OK, now I’m sitting here with a full brain, but nothing is coming out. The mental constipation factor has taken hold! Ugh! I had some really thought provoking things to say an hour ago, but had to finish up stuff for work since I took off early Friday to go to the concert.
While visiting our friend today, we talked about the pros and cons of living alone, quiet vs. background noise and our preferences. I said that one of the things I really enjoyed was having the choice of absolute silence or background noise in the form of the tv or pandora. Of course, I didn’t count things like Loki’s need to tell me all about her day several times, or Patches sitting next to my chair purring. Those are things I include in the silence. But I realized that when I’m writing, I prefer that it’s quiet because then what comes out through my fingers is my own thoughts or some kind of channeling, but it’s not affected by something else I’m hearing, be it song lyrics or movie dialogue. I think that’s part of the problem right now. I have a movie on in the other room, and though the actual words are muffled when my fingers are flying across the keyboard, I do still hear the noise. However, I think that the longer I were to sit here typing whatever came into my head, the less I would hear the noise from the tv, and the more I would hear the words from my heart, head or whoever or whatever might be talking through me at the moment.

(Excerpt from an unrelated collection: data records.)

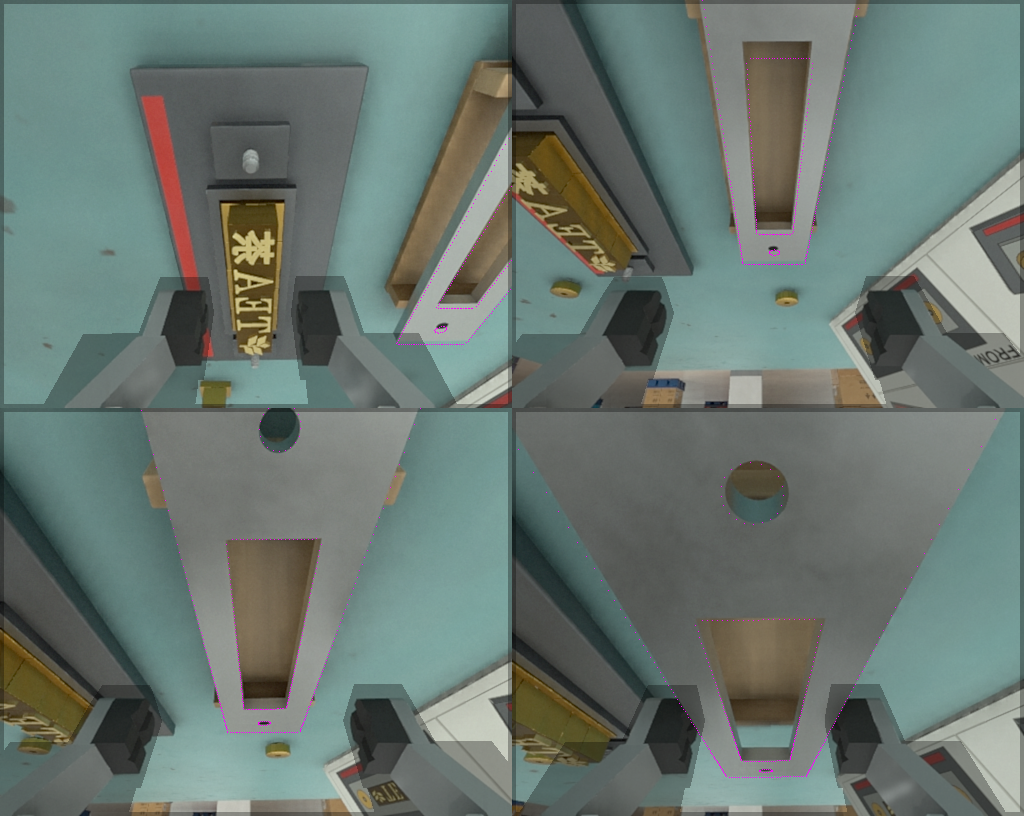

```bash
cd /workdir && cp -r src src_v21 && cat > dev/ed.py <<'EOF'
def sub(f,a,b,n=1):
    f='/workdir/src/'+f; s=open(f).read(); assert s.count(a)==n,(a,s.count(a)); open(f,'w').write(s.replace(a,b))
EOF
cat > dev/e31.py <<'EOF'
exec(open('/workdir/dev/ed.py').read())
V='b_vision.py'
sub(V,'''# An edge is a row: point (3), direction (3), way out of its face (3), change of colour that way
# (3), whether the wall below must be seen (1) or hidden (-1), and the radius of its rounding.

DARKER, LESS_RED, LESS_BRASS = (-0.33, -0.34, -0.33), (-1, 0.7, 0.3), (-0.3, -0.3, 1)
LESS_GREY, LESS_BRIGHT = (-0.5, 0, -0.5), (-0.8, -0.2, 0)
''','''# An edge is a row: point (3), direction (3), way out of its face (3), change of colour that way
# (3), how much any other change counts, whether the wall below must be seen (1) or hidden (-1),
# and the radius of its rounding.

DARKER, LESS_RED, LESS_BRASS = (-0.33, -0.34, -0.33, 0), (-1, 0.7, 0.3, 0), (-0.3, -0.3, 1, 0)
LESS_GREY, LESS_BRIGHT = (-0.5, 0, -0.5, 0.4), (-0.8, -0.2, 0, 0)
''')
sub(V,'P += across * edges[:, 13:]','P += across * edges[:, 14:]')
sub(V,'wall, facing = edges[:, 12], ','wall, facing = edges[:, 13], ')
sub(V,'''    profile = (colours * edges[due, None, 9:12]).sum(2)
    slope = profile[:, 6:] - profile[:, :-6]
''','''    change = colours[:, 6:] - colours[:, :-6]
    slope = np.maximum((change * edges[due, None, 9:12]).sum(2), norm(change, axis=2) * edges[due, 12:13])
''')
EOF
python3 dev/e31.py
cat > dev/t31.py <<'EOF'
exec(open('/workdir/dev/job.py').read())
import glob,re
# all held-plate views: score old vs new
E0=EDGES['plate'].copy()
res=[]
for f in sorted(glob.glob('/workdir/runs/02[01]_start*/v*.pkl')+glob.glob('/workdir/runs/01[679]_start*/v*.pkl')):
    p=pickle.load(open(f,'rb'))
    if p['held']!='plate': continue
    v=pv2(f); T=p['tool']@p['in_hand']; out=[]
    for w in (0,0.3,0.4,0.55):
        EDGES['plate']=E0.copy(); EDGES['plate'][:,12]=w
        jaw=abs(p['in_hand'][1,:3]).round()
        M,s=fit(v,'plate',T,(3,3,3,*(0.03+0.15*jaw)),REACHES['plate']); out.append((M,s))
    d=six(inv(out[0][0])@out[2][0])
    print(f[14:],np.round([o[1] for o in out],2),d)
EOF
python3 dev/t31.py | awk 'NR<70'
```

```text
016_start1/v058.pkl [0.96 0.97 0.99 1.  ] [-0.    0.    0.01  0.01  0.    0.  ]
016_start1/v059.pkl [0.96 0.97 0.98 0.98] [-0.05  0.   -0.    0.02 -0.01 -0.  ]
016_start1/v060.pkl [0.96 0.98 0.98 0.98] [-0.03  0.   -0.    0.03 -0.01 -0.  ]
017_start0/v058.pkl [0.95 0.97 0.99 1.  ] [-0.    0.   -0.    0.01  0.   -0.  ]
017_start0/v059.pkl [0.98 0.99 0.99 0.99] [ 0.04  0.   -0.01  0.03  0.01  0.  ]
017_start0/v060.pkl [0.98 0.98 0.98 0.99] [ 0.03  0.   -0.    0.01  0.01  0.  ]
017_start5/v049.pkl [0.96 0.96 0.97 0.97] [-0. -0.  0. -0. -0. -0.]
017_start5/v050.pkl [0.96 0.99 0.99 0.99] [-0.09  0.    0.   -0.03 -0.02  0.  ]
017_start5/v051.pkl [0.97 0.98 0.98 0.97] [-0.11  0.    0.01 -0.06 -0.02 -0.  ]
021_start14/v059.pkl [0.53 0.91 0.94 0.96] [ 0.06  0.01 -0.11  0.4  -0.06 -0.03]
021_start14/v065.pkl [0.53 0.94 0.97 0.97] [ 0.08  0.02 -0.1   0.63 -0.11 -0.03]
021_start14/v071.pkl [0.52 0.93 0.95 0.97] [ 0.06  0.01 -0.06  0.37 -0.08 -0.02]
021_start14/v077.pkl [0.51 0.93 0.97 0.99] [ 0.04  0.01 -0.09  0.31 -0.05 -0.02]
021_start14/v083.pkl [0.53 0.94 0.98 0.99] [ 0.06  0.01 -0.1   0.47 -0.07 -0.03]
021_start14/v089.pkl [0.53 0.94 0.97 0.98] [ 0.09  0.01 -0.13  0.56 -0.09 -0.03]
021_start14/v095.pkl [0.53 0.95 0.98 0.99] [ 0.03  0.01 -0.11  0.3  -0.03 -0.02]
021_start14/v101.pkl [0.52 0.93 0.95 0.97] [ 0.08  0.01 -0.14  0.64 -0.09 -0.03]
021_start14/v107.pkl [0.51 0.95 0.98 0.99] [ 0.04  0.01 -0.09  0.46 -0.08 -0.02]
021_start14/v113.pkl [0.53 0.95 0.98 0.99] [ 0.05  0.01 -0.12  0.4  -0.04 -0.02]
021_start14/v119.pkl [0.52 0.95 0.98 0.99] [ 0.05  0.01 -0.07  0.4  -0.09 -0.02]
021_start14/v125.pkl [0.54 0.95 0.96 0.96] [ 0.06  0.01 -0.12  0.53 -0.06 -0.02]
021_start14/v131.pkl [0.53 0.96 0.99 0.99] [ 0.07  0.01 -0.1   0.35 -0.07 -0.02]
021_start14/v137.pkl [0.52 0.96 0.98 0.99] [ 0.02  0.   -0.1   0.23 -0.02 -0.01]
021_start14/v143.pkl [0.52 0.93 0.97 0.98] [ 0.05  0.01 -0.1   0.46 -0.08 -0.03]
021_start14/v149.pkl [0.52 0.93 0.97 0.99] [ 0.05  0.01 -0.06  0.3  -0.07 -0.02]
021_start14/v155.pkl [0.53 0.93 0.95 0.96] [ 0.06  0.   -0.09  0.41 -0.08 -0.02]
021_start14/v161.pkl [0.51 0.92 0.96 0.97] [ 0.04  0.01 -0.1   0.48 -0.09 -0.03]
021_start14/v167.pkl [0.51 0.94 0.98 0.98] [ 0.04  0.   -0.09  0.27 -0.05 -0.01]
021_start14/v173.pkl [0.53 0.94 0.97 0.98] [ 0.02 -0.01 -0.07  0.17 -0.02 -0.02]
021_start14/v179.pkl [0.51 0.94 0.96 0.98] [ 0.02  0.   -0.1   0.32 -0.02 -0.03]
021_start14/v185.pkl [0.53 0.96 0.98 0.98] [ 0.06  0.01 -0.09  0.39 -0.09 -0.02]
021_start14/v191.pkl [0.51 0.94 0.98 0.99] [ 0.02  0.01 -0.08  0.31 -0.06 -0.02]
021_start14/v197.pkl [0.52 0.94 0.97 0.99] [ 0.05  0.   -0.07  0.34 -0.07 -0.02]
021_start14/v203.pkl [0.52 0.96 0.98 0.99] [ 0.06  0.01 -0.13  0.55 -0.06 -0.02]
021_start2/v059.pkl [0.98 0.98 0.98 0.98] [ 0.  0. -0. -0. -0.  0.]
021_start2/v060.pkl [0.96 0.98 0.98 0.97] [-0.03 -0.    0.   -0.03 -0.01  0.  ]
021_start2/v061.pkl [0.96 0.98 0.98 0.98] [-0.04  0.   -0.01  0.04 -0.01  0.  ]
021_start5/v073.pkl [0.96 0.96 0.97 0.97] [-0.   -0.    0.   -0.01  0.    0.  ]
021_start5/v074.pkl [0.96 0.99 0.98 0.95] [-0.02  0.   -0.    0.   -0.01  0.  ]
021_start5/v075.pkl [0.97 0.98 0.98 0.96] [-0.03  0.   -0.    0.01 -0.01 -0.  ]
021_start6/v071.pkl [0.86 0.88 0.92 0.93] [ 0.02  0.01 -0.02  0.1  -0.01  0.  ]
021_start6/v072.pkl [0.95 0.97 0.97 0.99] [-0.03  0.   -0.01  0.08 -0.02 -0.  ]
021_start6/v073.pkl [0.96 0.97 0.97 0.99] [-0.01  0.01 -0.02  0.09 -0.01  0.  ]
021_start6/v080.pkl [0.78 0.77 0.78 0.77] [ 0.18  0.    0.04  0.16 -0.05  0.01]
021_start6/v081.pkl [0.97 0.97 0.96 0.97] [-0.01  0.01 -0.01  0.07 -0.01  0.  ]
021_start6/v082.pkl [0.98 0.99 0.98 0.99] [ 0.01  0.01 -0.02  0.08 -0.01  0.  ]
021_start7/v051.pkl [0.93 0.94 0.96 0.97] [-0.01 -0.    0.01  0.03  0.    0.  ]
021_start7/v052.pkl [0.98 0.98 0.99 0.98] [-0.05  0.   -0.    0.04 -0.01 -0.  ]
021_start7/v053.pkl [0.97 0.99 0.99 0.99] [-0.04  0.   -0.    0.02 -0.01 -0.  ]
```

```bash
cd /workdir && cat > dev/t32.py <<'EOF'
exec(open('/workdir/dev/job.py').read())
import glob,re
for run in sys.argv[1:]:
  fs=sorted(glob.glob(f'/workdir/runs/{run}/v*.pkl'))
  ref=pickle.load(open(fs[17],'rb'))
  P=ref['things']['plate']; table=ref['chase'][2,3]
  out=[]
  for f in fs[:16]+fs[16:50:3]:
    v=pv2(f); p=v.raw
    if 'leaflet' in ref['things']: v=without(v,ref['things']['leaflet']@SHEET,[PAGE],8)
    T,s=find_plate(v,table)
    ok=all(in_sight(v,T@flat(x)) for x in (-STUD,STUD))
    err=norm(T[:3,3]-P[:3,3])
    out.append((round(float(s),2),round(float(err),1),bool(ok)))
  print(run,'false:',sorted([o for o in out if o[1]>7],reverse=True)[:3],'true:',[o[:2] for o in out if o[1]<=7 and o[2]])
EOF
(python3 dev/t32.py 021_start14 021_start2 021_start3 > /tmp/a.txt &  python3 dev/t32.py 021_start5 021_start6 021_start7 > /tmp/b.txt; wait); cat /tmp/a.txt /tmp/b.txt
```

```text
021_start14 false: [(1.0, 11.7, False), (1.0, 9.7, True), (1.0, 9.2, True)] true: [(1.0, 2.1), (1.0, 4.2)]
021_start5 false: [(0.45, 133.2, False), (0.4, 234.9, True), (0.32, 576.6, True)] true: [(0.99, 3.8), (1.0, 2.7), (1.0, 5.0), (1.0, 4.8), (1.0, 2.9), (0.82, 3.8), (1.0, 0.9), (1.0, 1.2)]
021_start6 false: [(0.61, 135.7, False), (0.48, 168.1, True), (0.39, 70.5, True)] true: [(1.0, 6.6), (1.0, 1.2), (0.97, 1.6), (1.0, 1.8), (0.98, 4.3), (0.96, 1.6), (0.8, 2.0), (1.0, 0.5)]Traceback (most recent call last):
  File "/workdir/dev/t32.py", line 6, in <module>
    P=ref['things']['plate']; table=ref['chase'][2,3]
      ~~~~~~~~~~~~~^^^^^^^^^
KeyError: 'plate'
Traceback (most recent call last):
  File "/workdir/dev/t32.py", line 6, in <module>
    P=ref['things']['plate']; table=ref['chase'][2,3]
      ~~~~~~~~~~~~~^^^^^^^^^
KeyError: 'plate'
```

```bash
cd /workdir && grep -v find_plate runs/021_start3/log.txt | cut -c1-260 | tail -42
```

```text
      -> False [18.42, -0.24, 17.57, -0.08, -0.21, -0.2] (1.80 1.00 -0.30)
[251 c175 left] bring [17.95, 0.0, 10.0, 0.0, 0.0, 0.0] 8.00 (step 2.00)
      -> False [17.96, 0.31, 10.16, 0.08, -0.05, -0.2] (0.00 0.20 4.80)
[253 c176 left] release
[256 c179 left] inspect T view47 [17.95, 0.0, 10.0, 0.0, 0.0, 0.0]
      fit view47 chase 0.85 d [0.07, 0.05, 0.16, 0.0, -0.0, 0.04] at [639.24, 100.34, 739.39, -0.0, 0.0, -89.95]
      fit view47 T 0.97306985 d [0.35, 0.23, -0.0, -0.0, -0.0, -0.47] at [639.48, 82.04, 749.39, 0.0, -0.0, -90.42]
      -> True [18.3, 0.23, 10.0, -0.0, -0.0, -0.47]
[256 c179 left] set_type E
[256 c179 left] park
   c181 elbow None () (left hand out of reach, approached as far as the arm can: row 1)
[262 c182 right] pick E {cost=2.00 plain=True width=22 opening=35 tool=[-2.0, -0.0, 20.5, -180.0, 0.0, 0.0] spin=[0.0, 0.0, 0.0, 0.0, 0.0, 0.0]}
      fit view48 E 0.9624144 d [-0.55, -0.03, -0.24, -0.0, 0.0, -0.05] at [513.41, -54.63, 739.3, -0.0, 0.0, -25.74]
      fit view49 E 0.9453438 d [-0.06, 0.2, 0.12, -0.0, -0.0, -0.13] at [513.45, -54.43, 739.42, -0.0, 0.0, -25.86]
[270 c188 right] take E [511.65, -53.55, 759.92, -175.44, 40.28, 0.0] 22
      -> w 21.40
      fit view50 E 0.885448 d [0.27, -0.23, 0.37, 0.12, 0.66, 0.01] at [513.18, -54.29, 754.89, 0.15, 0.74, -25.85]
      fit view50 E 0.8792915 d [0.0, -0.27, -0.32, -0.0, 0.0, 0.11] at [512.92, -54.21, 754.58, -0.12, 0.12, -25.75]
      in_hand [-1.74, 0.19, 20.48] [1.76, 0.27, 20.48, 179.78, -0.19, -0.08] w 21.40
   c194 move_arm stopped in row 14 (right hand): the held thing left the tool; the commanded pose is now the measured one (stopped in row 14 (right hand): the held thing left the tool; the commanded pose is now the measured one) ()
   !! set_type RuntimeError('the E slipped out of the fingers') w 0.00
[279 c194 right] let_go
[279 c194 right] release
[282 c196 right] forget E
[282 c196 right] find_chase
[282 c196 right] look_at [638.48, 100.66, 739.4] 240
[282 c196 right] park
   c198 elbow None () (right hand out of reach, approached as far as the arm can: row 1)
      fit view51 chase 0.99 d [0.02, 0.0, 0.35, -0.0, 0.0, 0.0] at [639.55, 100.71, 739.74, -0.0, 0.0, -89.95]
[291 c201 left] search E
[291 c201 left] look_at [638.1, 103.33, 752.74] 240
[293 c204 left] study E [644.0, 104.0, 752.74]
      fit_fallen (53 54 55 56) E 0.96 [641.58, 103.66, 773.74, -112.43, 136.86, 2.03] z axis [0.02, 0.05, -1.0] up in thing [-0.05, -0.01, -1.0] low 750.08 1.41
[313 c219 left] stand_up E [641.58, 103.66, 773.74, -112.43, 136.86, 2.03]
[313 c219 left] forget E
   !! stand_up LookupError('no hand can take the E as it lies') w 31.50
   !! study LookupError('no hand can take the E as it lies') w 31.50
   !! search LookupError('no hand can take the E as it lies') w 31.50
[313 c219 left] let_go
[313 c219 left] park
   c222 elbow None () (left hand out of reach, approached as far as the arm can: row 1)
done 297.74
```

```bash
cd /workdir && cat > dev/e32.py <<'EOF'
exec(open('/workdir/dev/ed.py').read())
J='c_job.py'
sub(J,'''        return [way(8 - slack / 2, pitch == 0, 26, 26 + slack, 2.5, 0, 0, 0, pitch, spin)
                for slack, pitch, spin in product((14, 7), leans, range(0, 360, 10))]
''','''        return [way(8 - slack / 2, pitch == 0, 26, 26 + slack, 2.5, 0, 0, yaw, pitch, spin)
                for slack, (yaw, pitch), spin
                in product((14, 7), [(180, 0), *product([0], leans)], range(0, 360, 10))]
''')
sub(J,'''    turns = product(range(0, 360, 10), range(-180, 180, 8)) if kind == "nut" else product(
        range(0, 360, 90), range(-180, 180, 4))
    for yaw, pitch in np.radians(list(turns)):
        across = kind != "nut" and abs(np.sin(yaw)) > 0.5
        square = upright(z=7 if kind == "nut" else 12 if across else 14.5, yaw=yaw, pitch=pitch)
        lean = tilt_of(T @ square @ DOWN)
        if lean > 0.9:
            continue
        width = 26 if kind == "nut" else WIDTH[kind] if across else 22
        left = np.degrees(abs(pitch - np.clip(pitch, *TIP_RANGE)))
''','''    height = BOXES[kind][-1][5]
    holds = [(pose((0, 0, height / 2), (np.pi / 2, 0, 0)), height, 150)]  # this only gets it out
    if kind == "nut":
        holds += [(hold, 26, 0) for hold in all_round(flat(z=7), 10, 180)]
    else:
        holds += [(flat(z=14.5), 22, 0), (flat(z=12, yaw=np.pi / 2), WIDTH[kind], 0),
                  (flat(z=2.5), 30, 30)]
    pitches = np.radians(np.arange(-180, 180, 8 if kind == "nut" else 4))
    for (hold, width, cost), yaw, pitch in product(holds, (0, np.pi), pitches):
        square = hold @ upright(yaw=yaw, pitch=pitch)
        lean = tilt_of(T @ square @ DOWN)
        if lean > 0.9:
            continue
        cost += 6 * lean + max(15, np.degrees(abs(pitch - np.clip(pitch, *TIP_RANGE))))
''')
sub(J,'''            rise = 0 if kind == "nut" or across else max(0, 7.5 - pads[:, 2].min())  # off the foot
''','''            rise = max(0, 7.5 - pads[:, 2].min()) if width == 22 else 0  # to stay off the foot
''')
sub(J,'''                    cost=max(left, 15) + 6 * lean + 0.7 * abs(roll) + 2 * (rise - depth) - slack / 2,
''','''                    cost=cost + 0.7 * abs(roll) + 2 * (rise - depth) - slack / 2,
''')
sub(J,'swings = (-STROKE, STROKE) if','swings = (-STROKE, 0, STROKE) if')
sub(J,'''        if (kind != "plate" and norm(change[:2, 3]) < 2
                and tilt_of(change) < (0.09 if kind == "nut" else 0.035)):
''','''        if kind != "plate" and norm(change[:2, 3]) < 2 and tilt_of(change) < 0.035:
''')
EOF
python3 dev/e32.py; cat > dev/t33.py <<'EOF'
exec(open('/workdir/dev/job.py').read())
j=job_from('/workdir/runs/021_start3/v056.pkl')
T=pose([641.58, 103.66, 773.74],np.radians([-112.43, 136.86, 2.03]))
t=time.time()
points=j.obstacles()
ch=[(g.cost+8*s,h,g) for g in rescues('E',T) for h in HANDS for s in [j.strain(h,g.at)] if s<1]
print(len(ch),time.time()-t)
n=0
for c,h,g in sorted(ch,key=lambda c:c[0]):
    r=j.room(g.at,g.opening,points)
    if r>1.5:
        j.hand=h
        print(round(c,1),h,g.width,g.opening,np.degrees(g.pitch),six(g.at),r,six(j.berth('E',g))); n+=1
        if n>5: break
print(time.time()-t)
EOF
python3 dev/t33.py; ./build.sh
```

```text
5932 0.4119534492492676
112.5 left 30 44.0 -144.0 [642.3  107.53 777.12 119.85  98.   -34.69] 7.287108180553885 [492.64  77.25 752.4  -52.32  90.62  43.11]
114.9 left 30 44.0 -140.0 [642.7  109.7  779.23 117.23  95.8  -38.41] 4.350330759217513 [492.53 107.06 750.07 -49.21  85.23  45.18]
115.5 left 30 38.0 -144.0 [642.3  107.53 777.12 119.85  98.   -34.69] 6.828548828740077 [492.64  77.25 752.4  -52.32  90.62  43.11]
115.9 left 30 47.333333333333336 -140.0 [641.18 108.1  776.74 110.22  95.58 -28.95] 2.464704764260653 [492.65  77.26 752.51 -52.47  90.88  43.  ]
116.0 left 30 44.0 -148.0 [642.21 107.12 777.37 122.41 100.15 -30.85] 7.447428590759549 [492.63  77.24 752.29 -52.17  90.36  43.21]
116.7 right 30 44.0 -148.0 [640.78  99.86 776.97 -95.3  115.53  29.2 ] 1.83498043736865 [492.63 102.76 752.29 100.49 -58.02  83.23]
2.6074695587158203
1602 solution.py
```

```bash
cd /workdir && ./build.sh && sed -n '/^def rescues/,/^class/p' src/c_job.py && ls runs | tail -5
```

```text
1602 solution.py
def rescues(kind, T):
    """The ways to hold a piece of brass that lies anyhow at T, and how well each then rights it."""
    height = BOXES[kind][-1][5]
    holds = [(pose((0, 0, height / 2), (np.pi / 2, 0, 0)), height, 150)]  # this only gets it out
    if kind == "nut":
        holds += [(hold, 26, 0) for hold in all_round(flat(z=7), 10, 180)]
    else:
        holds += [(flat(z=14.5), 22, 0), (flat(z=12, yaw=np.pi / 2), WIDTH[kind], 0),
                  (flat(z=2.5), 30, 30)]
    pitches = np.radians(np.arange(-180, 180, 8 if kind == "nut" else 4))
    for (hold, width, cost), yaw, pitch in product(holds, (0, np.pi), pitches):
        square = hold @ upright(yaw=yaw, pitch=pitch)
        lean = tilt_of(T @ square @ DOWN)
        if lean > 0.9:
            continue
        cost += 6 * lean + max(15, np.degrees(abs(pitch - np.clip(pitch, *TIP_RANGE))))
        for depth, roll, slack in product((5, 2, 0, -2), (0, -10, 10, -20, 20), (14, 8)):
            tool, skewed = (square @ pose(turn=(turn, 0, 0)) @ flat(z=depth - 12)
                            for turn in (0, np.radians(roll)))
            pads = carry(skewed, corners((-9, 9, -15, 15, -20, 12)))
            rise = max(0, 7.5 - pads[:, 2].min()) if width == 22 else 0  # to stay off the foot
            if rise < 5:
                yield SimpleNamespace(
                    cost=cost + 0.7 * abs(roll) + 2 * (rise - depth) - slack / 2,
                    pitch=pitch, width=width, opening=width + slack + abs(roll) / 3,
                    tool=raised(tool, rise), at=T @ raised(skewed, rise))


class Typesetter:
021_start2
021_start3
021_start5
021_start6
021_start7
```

Unfortunately, I can’t seem to keep the stream of thought going long enough to shut out the noise, and I’m too lazy to walk into the other room and mute the tv, so what will come out today may be slightly tinged by the outside stimuli I’m currently experiencing. It reminds me a bit of my trip to Trader Joe’s this afternoon. I wandered through, bought a bunch of food for the week, but left feeling like I had forgotten something, and when I finally got home and was putting the groceries away, I realized what I’d forgotten, so a trip to the Thousand Oaks Trader Joe’s is in order after work tomorrow. Maybe, subconsciously, I wanted to stop by there anyway so my mind intentionally left a couple of things out of my basket.
I think my family is starting to buy into the way too early holiday season the retail industry is pushing. We’re already discussing plans, guest lists and menus for Thanksgiving, which is bad enough (though Ostrich is officially off the menu because it not only doesn’t taste like chicken, but it doesn’t taste like turkey either, and frankly in this family, it had better be turkey and lots of it!!!) but Heather and I are finding ourselves in the toy department rather often, batting around ideas for the two youngsters we’ve added to our lists, not to mention a couple of older male “children”! The plotting, planning and Christmas rules have already been enacted. But at least it gives me plenty of time to figure out just what I want to do for everyone. I may even find an ounce or two of creativity in me, given the time to squeeze it out, much like the last bit of toothpaste at the bottom of the tube. Heck, I admit it. I’m getting into the silliness myself!
But as the outside noise is causing my mind to wander too much, I’ll call it a night with visions of sugarplums dancing.